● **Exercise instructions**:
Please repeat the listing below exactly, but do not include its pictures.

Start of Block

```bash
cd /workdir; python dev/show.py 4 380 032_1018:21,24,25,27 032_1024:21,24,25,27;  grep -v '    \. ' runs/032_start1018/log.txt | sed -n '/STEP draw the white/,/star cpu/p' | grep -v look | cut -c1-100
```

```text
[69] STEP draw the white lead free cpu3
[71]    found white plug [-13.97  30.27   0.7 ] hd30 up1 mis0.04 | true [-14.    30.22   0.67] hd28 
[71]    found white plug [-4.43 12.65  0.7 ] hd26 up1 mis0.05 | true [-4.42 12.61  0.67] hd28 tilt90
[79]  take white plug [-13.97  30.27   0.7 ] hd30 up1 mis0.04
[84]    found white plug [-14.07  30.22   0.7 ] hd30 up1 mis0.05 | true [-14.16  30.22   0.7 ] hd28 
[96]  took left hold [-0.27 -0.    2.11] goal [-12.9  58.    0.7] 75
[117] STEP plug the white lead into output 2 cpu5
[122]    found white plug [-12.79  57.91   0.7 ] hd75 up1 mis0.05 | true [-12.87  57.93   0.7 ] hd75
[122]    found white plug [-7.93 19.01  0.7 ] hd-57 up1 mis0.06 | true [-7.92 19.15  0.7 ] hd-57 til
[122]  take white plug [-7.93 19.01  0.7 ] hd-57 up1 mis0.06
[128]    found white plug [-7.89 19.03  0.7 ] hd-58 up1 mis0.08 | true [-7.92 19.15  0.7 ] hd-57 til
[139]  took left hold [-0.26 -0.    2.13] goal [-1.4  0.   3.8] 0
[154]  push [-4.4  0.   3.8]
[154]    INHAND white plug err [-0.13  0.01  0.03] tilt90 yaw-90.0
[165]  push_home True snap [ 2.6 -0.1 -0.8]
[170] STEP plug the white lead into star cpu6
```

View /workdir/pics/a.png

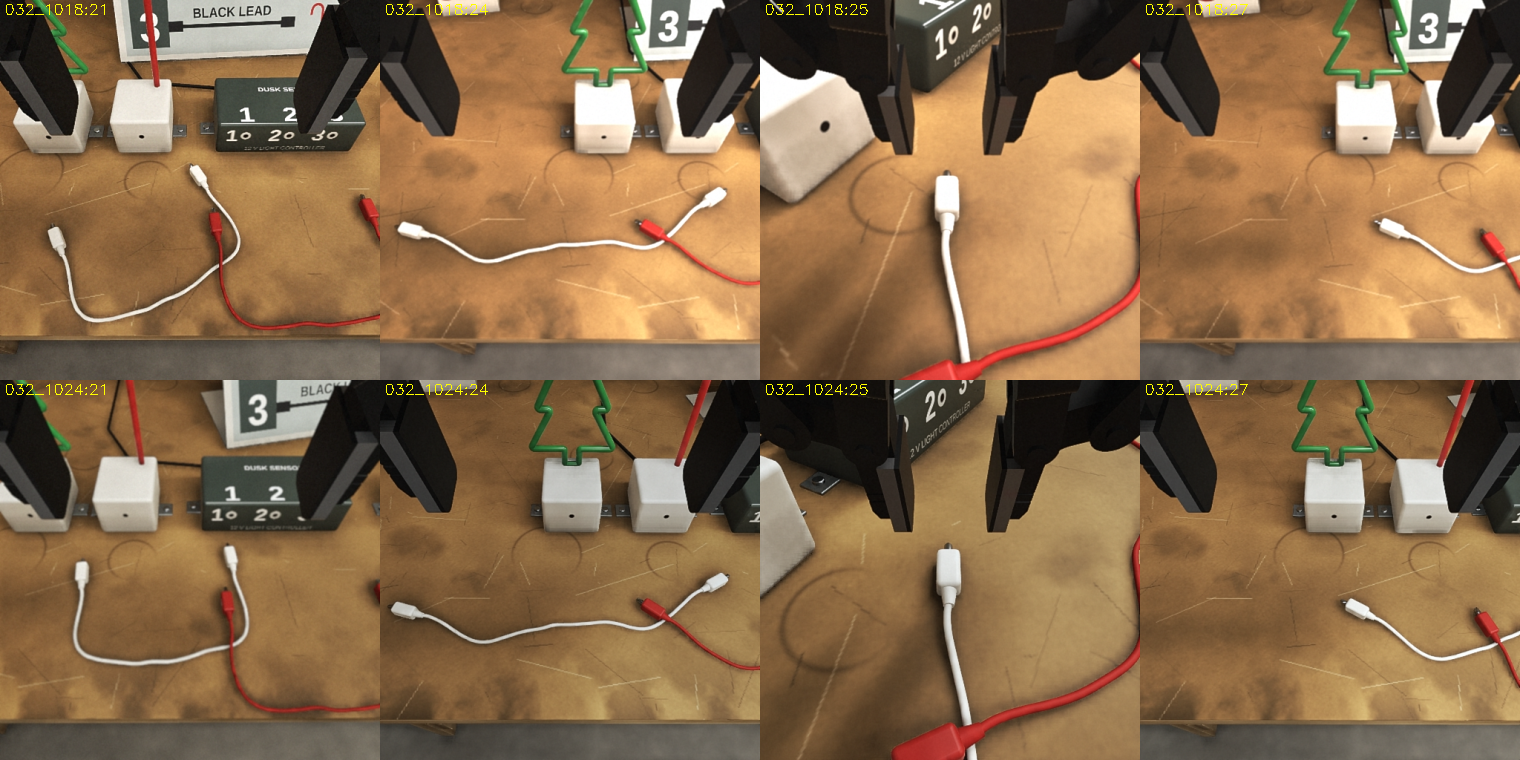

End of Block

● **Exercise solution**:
```bash
cd /workdir; python dev/show.py 4 380 032_1018:21,24,25,27 032_1024:21,24,25,27;  grep -v '    \. ' runs/032_start1018/log.txt | sed -n '/STEP draw the white/,/star cpu/p' | grep -v look | cut -c1-100
```

```text
[69] STEP draw the white lead free cpu3
[71]    found white plug [-13.97  30.27   0.7 ] hd30 up1 mis0.04 | true [-14.    30.22   0.67] hd28 
[71]    found white plug [-4.43 12.65  0.7 ] hd26 up1 mis0.05 | true [-4.42 12.61  0.67] hd28 tilt90
[79]  take white plug [-13.97  30.27   0.7 ] hd30 up1 mis0.04
[84]    found white plug [-14.07  30.22   0.7 ] hd30 up1 mis0.05 | true [-14.16  30.22   0.7 ] hd28 
[96]  took left hold [-0.27 -0.    2.11] goal [-12.9  58.    0.7] 75
[117] STEP plug the white lead into output 2 cpu5
[122]    found white plug [-12.79  57.91   0.7 ] hd75 up1 mis0.05 | true [-12.87  57.93   0.7 ] hd75
[122]    found white plug [-7.93 19.01  0.7 ] hd-57 up1 mis0.06 | true [-7.92 19.15  0.7 ] hd-57 til
[122]  take white plug [-7.93 19.01  0.7 ] hd-57 up1 mis0.06
[128]    found white plug [-7.89 19.03  0.7 ] hd-58 up1 mis0.08 | true [-7.92 19.15  0.7 ] hd-57 til
[139]  took left hold [-0.26 -0.    2.13] goal [-1.4  0.   3.8] 0
[154]  push [-4.4  0.   3.8]
[154]    INHAND white plug err [-0.13  0.01  0.03] tilt90 yaw-90.0
[165]  push_home True snap [ 2.6 -0.1 -0.8]
[170] STEP plug the white lead into star cpu6
```

View /workdir/pics/a.png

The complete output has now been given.